In today’s fast-moving world, businesses must quickly adapt to new disruptions or risk falling behind. But what does this mean for the travel and expense (T&E) landscape? And how will evolving T&E trends impact your organization?
For example, we have already noted that emerging AI use cases, such as predictive analytics for expense monitoring, are beginning to simplify expense monitoring and reporting. Additionally, in reaction to changes in strength in the industry, controlling corporations (TMCs) have continued to consolidate.
SAP Concur experts expect those trends to continue, and even accelerate, through 2025. In anticipation of the trends that will shape spending in 2025, here are four key predictions to keep in mind.
More benefits for your investment
In 2023, inflation pushed travel spending beyond pre-pandemic levels, with business travel spending expected to reach $1.48 trillion by the end of 2024, according to the Global Business Travel Association. But travel volume didn’t keep up, resulting in higher costs for fewer trips. As inflation slows, companies can expect to get more value from their T&E budgets.
Meeting traveler expectations
Travelers will request more personalized self-service booking options, as well as real-time updates on disruptions, protection, and fitness issues. The mixed number of commercial and recreational activities is also increasing. Companies will need to offer flexible policies to maintain staff productivity and satisfaction.
Stay ahead
To stay ahead of the curve, focus on delivering streamlined, personalized booking reports for employees, with features like loyalty recognition, detailed transportation and hotel information, and real-time alerts. Apps deserve to help employees with everything from passport renewals to actual updates. Regular updates on political unrest and environmental risks.
On the back end, bringing T&E into one integrated platform is key. Disjointed systems only increase costs and errors, while a unified system enhances the user experience and enables smarter budgeting, better negotiations and fewer mistakes.
AI’s impact on T&E
AI will continue to make waves in expense management.
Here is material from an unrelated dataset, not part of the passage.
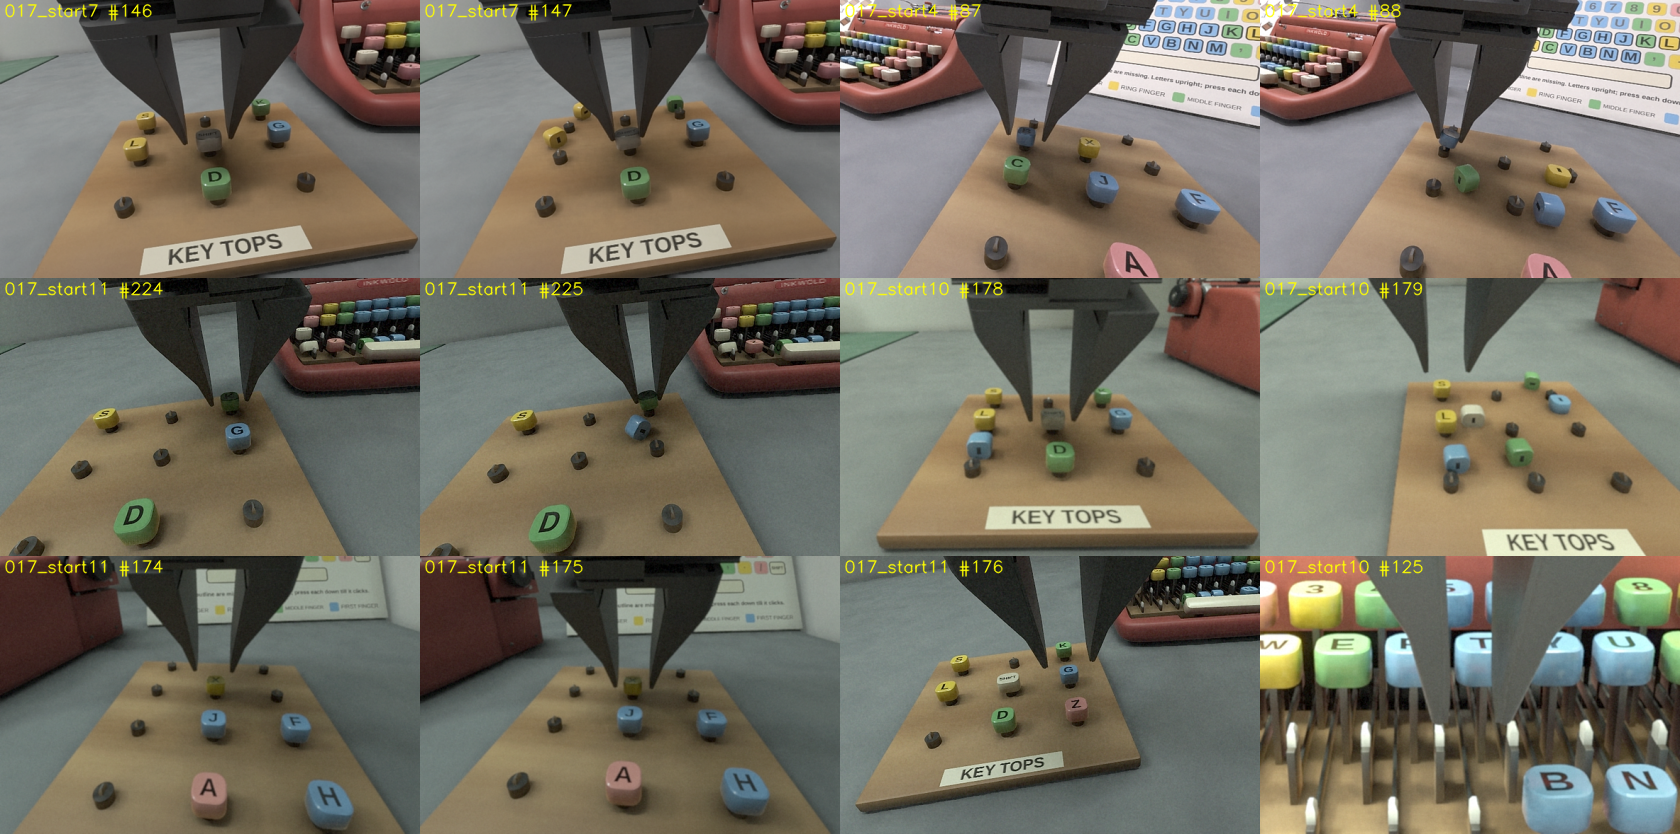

As finance and groups adjust their policies to accommodate AI, automation will reduce the administrative burden. AI will increasingly take on responsibilities such as validating transaction compliance, identifying fraud, and detecting spending patterns that go unnoticed by humans in a different way. Expect smarter audits, fewer manual expense reports, and more time spent on exceptions.
AI will also improve the booking experience, providing personalized itinerary recommendations based on the traveler’s personal tastes and the organization’s policies. Generative AI will make price prediction easier, making pre-trip approvals more accurate, while chatbots will provide real-time travel updates and disruption management.
Two paths for AI
By 2025, financial leaders will embrace AI to improve decision-making, forecast spending, and manage risk. Travelers, however, will remain cautiously positive about AI. Although SAP Concur’s sixth annual global business travel survey found that 95% of business travelers are open to employing AI, they use it as a “hands-on assistant” rather than relying exclusively on it to manage reservations or send reports of expenses.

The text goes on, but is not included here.